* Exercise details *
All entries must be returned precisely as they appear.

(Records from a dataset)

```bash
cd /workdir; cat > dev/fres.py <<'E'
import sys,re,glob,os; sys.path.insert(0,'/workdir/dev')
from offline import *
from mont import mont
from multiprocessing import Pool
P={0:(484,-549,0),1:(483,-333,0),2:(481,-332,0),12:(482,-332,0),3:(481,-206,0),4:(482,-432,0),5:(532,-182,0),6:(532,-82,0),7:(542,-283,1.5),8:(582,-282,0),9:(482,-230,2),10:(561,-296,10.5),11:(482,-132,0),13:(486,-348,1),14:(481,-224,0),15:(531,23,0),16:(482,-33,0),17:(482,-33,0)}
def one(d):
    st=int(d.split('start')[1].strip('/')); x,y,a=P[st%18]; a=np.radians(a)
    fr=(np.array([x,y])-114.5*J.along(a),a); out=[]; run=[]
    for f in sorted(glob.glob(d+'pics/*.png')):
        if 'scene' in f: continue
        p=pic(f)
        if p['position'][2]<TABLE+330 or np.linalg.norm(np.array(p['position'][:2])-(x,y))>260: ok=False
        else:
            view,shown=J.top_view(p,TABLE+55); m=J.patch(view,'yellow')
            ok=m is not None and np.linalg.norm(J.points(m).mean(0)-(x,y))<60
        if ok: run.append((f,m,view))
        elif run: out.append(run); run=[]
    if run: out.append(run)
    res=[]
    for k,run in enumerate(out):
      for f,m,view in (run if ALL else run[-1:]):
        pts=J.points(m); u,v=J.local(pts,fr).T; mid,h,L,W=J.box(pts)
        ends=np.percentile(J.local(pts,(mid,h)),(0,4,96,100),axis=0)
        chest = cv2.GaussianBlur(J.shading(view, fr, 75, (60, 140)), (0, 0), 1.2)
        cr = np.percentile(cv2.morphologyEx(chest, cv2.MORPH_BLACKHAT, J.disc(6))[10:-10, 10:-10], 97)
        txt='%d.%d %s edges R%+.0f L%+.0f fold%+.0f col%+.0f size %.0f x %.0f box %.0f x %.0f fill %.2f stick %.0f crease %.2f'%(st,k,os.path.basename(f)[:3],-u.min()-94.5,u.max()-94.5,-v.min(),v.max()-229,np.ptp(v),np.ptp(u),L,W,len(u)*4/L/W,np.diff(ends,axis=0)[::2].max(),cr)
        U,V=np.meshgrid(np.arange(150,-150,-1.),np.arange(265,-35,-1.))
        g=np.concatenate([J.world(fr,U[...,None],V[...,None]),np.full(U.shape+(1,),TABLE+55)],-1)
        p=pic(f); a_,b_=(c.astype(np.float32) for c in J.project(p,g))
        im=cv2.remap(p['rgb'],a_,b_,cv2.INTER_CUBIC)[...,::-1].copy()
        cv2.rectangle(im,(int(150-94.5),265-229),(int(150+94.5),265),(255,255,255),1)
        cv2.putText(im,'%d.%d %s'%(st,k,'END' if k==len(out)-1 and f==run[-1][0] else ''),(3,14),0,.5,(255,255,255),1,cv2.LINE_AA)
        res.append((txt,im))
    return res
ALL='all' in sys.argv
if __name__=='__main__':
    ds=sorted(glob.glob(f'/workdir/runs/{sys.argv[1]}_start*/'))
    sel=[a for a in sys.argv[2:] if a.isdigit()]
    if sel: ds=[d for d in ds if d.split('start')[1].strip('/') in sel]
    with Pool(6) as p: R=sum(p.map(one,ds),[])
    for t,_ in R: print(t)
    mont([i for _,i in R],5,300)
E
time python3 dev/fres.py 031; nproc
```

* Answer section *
```bash
cd /workdir; cat > dev/fres.py <<'E'
import sys,re,glob,os; sys.path.insert(0,'/workdir/dev')
from offline import *
from mont import mont
from multiprocessing import Pool
P={0:(484,-549,0),1:(483,-333,0),2:(481,-332,0),12:(482,-332,0),3:(481,-206,0),4:(482,-432,0),5:(532,-182,0),6:(532,-82,0),7:(542,-283,1.5),8:(582,-282,0),9:(482,-230,2),10:(561,-296,10.5),11:(482,-132,0),13:(486,-348,1),14:(481,-224,0),15:(531,23,0),16:(482,-33,0),17:(482,-33,0)}
def one(d):
    st=int(d.split('start')[1].strip('/')); x,y,a=P[st%18]; a=np.radians(a)
    fr=(np.array([x,y])-114.5*J.along(a),a); out=[]; run=[]
    for f in sorted(glob.glob(d+'pics/*.png')):
        if 'scene' in f: continue
        p=pic(f)
        if p['position'][2]<TABLE+330 or np.linalg.norm(np.array(p['position'][:2])-(x,y))>260: ok=False
        else:
            view,shown=J.top_view(p,TABLE+55); m=J.patch(view,'yellow')
            ok=m is not None and np.linalg.norm(J.points(m).mean(0)-(x,y))<60
        if ok: run.append((f,m,view))
        elif run: out.append(run); run=[]
    if run: out.append(run)
    res=[]
    for k,run in enumerate(out):
      for f,m,view in (run if ALL else run[-1:]):
        pts=J.points(m); u,v=J.local(pts,fr).T; mid,h,L,W=J.box(pts)
        ends=np.percentile(J.local(pts,(mid,h)),(0,4,96,100),axis=0)
        chest = cv2.GaussianBlur(J.shading(view, fr, 75, (60, 140)), (0, 0), 1.2)
        cr = np.percentile(cv2.morphologyEx(chest, cv2.MORPH_BLACKHAT, J.disc(6))[10:-10, 10:-10], 97)
        txt='%d.%d %s edges R%+.0f L%+.0f fold%+.0f col%+.0f size %.0f x %.0f box %.0f x %.0f fill %.2f stick %.0f crease %.2f'%(st,k,os.path.basename(f)[:3],-u.min()-94.5,u.max()-94.5,-v.min(),v.max()-229,np.ptp(v),np.ptp(u),L,W,len(u)*4/L/W,np.diff(ends,axis=0)[::2].max(),cr)
        U,V=np.meshgrid(np.arange(150,-150,-1.),np.arange(265,-35,-1.))
        g=np.concatenate([J.world(fr,U[...,None],V[...,None]),np.full(U.shape+(1,),TABLE+55)],-1)
        p=pic(f); a_,b_=(c.astype(np.float32) for c in J.project(p,g))
        im=cv2.remap(p['rgb'],a_,b_,cv2.INTER_CUBIC)[...,::-1].copy()
        cv2.rectangle(im,(int(150-94.5),265-229),(int(150+94.5),265),(255,255,255),1)
        cv2.putText(im,'%d.%d %s'%(st,k,'END' if k==len(out)-1 and f==run[-1][0] else ''),(3,14),0,.5,(255,255,255),1,cv2.LINE_AA)
        res.append((txt,im))
    return res
ALL='all' in sys.argv
if __name__=='__main__':
    ds=sorted(glob.glob(f'/workdir/runs/{sys.argv[1]}_start*/'))
    sel=[a for a in sys.argv[2:] if a.isdigit()]
    if sel: ds=[d for d in ds if d.split('start')[1].strip('/') in sel]
    with Pool(6) as p: R=sum(p.map(one,ds),[])
    for t,_ in R: print(t)
    mont([i for _,i in R],5,300)
E
time python3 dev/fres.py 031; nproc
```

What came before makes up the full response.